Il quadro istituzionale delle liberalizzazioni e il ruolo del cittadino consumatore

Pietro Talarico propone delle considerazioni sul testo di legge sul tema delle liberalizzazioni e delle competenze istituzionali in materia. Sottolinea la necessità di collaborazione interistituzionale che definisca iter operativi in grado di tenere in considerazione le relative differenze che intercorrono tra le regioni. Ribadisce la centralità del consumatore per determinare politiche economiche efficaci e costruire una cultura nuova per la pubblica amministrazione.

L’Autorità Garante per la concorrenza ed il mercato e le liberalizzazioni

Luigi Fiorentino descrive il basso livello della concorrenza in Italia, con particolare riferimento alla “casta” notarile.
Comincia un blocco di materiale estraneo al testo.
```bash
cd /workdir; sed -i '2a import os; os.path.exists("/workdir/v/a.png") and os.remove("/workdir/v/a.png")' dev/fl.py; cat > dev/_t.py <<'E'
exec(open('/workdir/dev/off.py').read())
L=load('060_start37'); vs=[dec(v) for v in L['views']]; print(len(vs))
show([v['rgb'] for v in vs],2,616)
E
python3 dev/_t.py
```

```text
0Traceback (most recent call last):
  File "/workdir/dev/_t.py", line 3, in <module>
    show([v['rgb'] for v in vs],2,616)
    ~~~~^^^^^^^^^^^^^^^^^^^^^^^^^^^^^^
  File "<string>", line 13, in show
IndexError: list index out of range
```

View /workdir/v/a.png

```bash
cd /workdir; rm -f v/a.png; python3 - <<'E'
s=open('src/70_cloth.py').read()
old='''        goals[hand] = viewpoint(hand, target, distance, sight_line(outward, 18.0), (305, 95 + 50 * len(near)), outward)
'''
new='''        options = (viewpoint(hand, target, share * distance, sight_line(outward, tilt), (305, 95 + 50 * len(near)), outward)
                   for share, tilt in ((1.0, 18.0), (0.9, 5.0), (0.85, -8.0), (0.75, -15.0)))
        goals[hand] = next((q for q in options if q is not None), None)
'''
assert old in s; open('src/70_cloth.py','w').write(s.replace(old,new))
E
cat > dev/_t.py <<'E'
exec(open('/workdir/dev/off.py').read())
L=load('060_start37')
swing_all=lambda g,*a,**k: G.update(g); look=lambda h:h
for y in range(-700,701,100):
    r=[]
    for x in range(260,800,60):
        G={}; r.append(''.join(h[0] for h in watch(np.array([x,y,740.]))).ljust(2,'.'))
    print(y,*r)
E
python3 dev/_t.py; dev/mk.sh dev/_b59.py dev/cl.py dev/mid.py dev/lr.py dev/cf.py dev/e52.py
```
Sostiene che parte della responsabilità di questo deficit attiene alla pubblica amministrazione. Sottolinea la necessità per l’autorità Garante per la concorrenza ed il mercato di svolgere azioni concrete. Descrive alcune decisioni realizzate dall’Autorità e l’incidenza che queste hanno avuto sul mercato. Ribadisce l’importanza dell’autonomia e di costi ridotti per l’Autorità.

L’instabilità normativa delle politiche di liberalizzazione

Angelo Rughetti descrive la relazione tra la situazione politica della fine degli anni novanta e le liberalizzazioni oggi in corso. Sottolinea l’instabilità normativa intorno a questi temi e le relative conseguenze. Esprime delle riserve sul disegno di legge Lanzillotta e ne evidenzia alcuni aspetti su cui si trova in disaccordo. Sottolinea la necessità di operare una riduzione dei livelli istituzionali per arrivare ad un’integrazione interistituzionale per una regolazione in grado di raggiungere migliori standard di efficienza.